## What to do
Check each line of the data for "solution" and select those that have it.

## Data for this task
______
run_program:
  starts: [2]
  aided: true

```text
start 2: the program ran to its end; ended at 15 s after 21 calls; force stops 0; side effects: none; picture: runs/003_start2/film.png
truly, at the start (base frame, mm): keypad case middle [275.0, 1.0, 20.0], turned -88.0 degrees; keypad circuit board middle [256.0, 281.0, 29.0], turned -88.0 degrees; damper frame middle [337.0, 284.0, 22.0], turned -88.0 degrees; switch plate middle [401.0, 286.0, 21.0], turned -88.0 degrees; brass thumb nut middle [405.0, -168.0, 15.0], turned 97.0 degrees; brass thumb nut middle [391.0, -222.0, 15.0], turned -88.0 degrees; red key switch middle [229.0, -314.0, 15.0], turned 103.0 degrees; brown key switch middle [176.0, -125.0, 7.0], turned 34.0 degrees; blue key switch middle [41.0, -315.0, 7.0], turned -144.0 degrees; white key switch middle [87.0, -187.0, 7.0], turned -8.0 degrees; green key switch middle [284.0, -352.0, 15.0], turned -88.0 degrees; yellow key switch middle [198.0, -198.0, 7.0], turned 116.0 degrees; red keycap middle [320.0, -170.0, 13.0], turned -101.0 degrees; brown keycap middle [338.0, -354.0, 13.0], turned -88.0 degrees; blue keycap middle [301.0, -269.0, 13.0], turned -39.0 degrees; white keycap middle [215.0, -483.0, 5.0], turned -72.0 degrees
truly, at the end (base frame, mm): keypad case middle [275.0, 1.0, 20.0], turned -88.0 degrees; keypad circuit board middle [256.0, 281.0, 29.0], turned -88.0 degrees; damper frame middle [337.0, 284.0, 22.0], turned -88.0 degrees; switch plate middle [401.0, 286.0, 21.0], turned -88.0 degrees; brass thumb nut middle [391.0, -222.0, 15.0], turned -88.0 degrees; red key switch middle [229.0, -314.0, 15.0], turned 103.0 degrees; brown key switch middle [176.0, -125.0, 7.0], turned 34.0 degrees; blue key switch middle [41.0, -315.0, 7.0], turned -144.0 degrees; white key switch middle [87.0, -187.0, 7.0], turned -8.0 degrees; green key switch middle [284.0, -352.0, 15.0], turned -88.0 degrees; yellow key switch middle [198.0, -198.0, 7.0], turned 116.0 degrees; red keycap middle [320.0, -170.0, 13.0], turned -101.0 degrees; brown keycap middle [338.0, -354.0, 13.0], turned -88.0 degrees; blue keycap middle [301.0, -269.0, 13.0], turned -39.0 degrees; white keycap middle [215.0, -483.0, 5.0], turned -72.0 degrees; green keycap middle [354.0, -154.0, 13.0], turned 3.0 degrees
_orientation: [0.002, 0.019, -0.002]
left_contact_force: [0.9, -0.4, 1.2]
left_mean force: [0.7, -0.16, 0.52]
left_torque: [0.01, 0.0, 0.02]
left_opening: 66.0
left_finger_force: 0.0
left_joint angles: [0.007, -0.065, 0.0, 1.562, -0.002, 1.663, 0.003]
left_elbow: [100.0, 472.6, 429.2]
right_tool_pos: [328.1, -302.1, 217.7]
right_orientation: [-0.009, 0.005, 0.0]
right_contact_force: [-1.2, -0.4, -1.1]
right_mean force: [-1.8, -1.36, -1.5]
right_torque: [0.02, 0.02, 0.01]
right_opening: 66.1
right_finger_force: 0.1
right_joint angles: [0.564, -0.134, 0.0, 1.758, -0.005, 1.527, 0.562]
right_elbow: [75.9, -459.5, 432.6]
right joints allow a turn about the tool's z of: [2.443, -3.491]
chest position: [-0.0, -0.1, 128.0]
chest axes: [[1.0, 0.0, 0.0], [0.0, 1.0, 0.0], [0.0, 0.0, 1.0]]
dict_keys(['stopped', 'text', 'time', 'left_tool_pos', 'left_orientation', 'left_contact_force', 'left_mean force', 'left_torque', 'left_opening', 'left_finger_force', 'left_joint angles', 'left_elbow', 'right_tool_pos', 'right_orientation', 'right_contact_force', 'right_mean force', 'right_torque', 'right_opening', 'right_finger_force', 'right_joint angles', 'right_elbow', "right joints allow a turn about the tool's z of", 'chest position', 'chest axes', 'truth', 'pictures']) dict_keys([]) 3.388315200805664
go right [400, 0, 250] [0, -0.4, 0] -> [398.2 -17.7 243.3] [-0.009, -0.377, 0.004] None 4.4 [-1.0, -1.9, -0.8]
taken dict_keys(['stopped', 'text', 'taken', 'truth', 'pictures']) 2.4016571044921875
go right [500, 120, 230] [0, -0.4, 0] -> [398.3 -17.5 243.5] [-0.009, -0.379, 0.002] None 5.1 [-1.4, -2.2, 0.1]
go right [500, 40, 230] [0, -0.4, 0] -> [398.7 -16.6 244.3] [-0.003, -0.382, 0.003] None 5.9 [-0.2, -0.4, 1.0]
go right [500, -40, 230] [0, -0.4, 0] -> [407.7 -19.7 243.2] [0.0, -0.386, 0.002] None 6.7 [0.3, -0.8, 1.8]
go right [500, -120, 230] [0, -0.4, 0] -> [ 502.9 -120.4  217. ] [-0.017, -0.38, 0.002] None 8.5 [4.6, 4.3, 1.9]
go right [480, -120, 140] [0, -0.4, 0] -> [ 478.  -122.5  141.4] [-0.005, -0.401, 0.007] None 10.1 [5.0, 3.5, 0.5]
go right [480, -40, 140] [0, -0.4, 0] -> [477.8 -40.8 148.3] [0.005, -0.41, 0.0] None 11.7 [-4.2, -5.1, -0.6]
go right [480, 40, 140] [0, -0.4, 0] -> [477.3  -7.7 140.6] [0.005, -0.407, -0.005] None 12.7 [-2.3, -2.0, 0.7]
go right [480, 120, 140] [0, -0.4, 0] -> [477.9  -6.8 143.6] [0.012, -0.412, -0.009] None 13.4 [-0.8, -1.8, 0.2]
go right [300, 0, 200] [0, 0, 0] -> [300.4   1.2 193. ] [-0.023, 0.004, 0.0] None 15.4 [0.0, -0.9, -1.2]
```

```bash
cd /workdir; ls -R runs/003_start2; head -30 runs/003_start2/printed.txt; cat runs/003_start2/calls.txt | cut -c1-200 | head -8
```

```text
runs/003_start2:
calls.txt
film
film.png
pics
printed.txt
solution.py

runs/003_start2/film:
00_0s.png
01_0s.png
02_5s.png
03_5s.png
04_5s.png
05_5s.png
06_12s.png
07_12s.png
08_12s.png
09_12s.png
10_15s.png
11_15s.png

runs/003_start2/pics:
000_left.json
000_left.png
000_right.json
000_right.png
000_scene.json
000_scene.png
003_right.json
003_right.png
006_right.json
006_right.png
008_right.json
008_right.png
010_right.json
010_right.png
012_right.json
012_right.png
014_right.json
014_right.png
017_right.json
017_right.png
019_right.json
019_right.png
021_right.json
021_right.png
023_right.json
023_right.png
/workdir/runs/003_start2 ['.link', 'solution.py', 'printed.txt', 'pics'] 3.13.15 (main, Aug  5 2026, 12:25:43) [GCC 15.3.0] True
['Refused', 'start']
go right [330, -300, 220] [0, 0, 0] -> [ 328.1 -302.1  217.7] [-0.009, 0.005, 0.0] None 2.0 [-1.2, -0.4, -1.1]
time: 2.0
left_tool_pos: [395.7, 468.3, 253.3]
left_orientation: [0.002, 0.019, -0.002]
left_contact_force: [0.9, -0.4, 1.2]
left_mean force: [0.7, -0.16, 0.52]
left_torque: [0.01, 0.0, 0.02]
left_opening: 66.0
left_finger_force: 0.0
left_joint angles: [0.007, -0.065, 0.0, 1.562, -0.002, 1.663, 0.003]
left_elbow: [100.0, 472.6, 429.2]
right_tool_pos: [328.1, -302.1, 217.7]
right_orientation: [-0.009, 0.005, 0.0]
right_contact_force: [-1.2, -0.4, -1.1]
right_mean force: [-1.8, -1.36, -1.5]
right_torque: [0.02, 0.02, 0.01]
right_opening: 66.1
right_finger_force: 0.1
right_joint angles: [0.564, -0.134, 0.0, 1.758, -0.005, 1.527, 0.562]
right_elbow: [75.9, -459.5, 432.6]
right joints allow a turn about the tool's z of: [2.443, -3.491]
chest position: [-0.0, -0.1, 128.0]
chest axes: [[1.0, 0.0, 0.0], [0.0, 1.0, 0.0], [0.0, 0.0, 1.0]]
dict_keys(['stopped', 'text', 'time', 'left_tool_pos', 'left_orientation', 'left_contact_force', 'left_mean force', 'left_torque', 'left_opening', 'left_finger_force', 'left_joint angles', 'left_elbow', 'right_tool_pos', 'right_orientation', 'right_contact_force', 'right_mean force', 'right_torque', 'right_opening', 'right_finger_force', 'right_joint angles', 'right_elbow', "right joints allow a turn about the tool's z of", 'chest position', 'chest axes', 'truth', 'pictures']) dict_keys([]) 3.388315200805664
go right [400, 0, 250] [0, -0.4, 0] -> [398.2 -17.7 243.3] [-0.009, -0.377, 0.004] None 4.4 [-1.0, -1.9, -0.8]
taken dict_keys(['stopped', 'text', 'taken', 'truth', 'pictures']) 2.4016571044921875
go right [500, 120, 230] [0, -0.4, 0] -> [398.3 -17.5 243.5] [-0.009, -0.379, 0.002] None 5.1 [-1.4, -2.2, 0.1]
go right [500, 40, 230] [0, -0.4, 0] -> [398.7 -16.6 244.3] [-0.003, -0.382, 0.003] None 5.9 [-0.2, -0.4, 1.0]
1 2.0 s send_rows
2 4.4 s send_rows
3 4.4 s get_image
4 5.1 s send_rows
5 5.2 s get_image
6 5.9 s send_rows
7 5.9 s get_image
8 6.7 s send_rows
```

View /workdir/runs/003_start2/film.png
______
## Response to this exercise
solution.py
/workdir/runs/003_start2 ['.link', 'solution.py', 'printed.txt', 'pics'] 3.13.15 (main, Aug  5 2026, 12:25:43) [GCC 15.3.0] True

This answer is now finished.